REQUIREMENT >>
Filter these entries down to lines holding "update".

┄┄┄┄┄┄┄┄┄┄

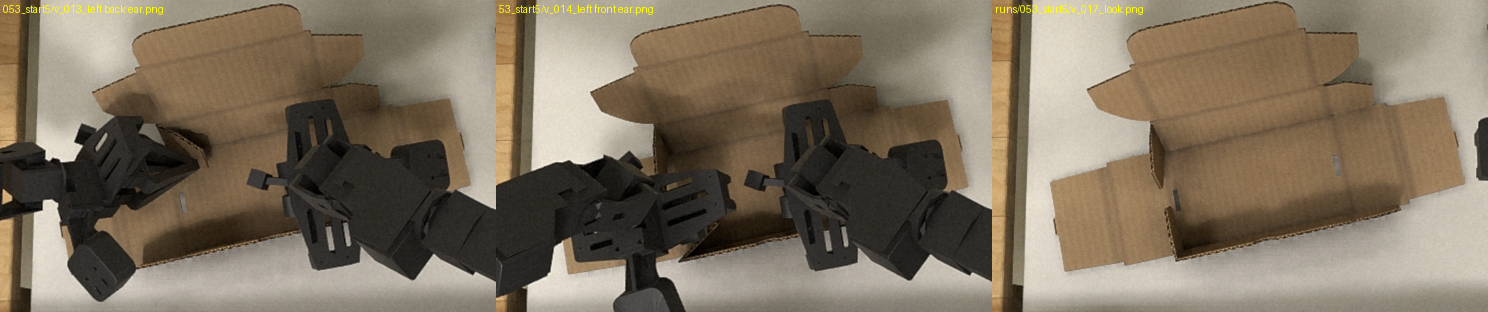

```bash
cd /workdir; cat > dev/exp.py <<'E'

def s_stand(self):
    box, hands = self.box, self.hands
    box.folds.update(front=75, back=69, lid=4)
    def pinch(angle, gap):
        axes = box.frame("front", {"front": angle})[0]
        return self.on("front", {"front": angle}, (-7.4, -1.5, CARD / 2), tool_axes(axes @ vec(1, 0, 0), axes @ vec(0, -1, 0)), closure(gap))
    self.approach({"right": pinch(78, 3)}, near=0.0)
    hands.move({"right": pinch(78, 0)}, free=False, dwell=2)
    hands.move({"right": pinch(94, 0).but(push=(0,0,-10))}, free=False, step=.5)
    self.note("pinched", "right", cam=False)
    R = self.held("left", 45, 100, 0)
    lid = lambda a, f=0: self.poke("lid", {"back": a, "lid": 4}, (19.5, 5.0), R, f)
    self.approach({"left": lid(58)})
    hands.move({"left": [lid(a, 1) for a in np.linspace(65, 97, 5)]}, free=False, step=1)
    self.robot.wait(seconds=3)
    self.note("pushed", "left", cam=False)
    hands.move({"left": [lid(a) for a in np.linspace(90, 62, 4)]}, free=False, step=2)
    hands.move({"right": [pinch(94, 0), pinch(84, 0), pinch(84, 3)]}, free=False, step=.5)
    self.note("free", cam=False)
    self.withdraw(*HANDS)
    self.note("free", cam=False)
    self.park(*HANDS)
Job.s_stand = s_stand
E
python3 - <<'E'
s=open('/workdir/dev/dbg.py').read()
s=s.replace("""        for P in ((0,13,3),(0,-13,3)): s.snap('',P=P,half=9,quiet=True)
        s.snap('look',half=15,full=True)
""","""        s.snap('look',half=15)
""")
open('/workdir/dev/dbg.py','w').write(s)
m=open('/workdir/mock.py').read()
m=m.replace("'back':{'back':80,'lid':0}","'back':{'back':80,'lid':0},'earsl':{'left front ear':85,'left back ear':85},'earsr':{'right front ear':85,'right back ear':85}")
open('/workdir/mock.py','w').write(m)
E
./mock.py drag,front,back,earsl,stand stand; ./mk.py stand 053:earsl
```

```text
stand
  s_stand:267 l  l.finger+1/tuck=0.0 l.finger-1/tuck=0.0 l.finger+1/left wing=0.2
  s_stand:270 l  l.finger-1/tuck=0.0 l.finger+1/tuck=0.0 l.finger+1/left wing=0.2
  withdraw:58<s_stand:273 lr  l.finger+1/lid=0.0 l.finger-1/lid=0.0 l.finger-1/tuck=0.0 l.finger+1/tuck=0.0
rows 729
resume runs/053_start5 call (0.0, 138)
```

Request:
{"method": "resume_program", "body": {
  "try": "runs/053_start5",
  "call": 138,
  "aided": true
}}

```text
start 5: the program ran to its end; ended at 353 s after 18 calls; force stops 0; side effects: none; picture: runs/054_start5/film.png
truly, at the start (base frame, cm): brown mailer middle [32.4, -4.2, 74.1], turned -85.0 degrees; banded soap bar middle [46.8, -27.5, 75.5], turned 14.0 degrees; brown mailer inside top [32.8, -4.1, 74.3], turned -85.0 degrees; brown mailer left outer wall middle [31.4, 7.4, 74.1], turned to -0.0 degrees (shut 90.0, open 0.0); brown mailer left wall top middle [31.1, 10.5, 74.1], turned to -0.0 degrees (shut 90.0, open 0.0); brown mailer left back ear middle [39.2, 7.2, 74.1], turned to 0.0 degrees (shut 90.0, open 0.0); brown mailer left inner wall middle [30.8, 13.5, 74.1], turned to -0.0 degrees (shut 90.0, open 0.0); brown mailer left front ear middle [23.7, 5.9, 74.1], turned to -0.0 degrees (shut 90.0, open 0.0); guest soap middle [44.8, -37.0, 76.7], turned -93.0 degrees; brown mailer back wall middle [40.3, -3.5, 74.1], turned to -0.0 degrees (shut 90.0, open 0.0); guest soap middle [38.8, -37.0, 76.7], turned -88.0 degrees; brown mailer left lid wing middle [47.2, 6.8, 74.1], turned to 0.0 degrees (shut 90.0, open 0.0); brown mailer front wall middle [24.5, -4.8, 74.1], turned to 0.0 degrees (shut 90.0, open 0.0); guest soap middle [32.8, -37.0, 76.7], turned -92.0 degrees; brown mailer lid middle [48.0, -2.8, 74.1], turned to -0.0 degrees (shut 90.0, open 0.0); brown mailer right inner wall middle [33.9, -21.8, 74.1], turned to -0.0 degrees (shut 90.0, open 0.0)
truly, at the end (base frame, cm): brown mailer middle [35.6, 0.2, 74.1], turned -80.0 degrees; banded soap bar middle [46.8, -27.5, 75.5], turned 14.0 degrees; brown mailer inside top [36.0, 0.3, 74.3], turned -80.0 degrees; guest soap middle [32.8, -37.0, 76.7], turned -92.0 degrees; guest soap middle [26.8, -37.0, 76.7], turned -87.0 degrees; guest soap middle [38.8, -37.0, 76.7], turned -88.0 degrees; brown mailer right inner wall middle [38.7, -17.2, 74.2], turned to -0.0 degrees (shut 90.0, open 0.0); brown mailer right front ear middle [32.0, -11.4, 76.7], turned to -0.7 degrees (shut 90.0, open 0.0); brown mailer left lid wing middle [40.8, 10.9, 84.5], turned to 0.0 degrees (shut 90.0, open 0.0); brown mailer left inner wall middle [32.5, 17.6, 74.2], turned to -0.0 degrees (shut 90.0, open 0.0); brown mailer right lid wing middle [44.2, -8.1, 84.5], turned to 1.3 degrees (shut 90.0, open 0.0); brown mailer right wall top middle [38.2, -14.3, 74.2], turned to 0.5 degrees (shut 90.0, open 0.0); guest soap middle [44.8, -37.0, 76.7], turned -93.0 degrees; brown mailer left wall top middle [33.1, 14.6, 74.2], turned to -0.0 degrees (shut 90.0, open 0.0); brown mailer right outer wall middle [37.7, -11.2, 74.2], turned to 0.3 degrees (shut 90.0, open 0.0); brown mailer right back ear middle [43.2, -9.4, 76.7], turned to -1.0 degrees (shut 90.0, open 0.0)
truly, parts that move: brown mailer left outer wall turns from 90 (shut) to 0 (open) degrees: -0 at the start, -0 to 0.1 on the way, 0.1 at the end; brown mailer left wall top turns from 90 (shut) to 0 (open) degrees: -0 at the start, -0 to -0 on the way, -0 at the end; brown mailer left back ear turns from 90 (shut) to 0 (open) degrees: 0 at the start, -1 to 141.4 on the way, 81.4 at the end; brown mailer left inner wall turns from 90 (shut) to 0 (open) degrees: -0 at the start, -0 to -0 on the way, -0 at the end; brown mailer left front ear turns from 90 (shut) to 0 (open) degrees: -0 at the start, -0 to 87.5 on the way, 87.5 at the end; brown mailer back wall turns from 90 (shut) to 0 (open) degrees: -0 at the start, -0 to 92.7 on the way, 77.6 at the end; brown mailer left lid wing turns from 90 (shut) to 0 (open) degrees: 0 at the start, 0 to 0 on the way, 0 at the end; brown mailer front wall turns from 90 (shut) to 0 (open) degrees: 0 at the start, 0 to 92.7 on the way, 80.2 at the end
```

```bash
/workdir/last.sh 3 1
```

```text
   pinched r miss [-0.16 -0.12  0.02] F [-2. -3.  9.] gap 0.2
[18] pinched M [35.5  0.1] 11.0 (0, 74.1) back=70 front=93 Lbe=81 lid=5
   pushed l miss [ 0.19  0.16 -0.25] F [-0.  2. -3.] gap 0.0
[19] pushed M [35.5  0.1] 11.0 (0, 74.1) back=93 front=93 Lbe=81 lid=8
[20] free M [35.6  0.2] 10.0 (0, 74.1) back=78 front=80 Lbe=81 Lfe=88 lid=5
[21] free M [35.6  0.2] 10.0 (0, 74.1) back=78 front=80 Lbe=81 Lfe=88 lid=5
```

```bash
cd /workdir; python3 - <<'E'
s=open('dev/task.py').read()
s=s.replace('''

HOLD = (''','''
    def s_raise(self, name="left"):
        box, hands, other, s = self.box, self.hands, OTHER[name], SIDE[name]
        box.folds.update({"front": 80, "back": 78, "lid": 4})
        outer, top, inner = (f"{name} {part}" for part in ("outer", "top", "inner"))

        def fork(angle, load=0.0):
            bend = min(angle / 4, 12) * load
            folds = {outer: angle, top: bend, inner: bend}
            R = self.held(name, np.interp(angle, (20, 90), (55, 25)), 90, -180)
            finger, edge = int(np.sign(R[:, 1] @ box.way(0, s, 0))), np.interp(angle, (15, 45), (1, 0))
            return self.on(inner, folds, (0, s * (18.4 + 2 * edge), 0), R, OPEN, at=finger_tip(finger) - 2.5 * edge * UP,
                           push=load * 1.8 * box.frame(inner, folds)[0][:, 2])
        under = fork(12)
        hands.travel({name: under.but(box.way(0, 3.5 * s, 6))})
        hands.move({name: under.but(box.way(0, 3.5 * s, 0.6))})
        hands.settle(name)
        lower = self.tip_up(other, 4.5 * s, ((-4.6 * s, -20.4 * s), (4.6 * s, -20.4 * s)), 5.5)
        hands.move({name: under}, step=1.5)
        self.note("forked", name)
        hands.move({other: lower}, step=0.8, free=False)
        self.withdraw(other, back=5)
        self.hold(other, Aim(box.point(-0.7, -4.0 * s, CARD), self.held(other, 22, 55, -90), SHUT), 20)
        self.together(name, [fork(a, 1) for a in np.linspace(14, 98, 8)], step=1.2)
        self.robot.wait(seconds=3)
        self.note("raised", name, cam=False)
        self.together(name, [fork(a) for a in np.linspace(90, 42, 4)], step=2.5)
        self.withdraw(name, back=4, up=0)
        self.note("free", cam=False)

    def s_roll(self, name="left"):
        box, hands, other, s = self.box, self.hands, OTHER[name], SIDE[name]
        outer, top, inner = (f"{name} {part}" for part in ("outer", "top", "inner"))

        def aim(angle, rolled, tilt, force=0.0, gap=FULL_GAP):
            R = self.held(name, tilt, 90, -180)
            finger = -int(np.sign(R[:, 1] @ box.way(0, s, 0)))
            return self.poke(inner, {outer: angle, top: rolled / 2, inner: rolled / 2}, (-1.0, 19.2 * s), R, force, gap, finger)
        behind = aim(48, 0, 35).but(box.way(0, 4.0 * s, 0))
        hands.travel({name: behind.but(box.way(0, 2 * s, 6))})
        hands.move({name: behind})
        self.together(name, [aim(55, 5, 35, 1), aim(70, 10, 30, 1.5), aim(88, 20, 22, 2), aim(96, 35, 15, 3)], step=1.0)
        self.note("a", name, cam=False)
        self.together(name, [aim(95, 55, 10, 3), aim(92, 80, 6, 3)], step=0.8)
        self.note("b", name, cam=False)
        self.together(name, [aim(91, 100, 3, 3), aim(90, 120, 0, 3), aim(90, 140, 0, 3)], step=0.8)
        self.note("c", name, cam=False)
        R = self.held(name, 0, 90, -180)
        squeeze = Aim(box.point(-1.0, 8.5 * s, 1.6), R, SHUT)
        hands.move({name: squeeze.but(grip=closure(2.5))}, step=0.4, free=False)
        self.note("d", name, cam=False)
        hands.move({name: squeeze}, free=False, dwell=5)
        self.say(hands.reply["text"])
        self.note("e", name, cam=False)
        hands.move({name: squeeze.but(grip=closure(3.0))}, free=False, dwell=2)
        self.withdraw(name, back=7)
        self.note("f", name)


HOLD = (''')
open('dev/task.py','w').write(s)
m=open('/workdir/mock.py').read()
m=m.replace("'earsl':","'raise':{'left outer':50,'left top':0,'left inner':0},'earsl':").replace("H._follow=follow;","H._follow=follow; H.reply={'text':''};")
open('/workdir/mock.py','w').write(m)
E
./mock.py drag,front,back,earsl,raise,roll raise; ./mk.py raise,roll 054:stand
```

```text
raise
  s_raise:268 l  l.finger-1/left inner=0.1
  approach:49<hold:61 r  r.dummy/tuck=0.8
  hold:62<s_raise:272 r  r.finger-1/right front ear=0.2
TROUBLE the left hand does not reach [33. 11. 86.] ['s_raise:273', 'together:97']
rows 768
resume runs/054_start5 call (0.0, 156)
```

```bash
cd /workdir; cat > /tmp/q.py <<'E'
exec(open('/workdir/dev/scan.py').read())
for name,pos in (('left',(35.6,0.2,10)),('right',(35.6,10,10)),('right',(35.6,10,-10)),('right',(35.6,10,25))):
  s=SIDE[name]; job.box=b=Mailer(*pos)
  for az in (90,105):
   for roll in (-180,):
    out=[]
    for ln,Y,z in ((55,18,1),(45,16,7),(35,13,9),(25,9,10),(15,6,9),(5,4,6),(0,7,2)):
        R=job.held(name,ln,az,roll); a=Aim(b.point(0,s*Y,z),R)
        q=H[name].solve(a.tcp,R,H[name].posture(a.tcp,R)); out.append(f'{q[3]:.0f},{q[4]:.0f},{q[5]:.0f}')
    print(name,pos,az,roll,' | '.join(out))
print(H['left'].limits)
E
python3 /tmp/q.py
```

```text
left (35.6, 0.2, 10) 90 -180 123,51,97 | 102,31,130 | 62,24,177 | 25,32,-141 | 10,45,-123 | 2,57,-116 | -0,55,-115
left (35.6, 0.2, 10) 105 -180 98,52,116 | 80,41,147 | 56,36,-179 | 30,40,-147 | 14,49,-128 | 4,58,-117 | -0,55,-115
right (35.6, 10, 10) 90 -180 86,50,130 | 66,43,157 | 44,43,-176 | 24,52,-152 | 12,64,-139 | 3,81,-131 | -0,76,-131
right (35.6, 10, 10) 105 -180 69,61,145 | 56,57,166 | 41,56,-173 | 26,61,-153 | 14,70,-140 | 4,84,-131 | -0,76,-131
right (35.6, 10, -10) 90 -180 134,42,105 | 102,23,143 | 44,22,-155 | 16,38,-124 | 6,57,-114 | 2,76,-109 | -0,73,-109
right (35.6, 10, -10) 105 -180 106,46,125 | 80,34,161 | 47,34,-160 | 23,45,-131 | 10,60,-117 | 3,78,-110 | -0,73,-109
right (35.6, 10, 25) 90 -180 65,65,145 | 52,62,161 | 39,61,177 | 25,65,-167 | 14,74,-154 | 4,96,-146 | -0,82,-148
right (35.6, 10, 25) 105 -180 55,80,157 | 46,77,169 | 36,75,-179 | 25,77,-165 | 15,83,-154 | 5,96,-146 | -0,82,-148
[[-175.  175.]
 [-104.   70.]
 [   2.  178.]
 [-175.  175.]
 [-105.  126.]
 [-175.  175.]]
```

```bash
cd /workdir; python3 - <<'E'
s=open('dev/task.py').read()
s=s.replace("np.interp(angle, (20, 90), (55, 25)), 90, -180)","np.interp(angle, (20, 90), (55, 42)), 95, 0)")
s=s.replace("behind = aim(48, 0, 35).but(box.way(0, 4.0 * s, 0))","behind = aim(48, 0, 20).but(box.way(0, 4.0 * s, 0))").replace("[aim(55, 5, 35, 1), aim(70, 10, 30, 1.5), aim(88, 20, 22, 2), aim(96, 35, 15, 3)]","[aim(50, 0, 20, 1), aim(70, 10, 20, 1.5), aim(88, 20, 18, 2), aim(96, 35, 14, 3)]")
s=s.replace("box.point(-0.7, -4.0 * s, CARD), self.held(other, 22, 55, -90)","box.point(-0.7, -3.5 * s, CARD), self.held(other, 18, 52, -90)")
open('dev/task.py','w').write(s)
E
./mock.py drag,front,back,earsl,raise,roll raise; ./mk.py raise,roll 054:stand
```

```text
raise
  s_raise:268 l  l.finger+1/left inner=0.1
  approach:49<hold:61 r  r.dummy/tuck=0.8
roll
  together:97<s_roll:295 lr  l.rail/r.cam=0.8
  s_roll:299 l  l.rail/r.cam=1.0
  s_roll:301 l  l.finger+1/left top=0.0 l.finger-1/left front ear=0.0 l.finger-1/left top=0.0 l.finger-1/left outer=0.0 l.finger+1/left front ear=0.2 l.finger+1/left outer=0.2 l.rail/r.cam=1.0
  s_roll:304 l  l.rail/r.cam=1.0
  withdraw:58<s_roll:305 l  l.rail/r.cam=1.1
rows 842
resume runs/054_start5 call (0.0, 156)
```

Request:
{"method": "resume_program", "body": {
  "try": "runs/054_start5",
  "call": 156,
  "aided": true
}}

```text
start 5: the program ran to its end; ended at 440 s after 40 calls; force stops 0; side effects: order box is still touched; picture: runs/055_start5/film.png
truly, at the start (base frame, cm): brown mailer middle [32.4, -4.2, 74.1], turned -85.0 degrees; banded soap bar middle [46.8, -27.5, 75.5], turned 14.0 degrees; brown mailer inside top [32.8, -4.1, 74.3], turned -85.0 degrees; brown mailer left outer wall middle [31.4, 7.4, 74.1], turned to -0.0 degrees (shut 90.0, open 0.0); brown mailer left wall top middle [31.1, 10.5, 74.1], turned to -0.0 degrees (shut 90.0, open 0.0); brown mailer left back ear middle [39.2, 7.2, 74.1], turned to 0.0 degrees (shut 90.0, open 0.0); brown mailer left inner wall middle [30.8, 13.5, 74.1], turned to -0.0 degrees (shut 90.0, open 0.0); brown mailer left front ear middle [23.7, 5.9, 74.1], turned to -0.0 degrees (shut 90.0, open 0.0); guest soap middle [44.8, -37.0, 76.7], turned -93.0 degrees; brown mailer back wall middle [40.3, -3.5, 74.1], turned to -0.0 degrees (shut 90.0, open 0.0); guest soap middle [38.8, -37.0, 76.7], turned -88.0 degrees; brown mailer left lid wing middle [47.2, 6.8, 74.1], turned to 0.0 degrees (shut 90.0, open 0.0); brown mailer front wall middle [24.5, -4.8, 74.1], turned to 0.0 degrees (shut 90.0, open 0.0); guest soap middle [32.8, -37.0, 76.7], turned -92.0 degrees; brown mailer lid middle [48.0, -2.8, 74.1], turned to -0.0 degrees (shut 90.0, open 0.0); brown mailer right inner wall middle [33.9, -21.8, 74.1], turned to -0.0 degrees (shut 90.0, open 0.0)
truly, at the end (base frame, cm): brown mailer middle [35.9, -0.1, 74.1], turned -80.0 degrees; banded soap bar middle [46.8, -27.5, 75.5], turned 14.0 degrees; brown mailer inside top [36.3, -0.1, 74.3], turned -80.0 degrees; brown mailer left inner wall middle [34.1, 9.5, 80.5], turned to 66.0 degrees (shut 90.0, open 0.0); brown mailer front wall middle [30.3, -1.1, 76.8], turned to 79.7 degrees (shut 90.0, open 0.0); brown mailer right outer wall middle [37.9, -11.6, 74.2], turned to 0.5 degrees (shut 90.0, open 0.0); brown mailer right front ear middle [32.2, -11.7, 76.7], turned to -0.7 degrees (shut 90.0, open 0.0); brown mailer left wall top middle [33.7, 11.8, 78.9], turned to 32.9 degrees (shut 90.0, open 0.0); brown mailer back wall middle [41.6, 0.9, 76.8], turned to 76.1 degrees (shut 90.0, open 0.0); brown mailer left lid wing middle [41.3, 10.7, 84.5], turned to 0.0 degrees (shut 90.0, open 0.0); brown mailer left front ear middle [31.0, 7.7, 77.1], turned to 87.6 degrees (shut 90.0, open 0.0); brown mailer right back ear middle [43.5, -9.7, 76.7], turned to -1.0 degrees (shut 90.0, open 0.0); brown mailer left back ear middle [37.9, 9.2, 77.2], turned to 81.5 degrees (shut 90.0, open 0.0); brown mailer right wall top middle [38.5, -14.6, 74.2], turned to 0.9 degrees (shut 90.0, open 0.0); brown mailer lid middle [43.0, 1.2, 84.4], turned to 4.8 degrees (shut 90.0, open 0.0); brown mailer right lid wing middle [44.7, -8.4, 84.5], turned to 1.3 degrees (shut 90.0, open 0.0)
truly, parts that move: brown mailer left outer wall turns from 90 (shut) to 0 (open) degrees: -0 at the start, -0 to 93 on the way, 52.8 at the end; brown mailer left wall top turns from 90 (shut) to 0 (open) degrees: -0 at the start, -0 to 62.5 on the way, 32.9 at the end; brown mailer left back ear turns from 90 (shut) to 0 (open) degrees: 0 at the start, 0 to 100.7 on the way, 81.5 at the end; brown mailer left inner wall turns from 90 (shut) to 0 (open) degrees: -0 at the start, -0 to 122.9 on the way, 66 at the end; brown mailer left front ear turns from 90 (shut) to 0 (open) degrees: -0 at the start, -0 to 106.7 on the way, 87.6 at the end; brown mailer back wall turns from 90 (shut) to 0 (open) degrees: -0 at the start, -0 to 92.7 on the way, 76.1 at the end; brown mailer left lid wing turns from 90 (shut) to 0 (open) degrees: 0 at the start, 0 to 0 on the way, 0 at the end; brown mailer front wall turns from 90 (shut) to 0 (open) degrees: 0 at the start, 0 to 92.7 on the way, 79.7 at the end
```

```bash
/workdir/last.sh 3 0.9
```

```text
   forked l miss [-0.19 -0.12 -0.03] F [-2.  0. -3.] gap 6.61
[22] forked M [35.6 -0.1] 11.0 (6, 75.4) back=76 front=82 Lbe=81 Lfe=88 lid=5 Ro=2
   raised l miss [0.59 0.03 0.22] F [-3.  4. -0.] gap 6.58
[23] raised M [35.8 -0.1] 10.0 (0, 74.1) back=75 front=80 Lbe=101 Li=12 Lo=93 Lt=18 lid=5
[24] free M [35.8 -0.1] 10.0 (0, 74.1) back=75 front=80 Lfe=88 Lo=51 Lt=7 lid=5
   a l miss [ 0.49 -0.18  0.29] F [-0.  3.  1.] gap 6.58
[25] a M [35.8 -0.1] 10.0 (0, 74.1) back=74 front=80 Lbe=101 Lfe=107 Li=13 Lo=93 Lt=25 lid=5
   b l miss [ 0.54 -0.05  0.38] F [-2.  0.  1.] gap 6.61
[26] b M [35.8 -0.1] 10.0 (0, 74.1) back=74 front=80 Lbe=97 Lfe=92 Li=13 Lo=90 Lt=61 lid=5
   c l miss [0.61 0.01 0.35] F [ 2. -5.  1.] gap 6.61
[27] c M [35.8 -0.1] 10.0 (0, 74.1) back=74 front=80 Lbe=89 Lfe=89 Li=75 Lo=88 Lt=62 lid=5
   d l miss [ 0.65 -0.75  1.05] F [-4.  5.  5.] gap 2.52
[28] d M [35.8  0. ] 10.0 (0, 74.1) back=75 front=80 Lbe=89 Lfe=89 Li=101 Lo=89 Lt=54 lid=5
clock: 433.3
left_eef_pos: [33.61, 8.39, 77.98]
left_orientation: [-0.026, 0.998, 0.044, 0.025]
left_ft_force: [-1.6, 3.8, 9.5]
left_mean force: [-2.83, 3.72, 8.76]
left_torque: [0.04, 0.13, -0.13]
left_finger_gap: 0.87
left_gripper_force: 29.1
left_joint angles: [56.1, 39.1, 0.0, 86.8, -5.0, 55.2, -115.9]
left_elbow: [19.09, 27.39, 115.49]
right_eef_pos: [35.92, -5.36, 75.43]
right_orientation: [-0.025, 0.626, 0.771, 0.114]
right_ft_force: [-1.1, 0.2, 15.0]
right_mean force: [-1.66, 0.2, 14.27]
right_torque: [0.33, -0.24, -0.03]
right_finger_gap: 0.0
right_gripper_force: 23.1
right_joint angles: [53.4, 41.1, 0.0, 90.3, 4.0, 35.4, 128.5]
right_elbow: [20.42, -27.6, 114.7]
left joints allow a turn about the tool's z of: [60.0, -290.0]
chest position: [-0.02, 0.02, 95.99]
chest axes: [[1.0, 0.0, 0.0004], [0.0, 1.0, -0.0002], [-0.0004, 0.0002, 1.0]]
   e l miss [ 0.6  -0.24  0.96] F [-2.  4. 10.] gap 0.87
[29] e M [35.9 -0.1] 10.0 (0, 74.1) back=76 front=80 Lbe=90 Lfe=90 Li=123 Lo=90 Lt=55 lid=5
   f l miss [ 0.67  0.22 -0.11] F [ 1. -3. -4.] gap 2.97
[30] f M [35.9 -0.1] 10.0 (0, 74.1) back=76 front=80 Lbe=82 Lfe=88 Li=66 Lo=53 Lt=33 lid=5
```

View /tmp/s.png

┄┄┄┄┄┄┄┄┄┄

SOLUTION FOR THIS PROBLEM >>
    box.folds.update(front=75, back=69, lid=4)
        box.folds.update({"front": 80, "back": 78, "lid": 4})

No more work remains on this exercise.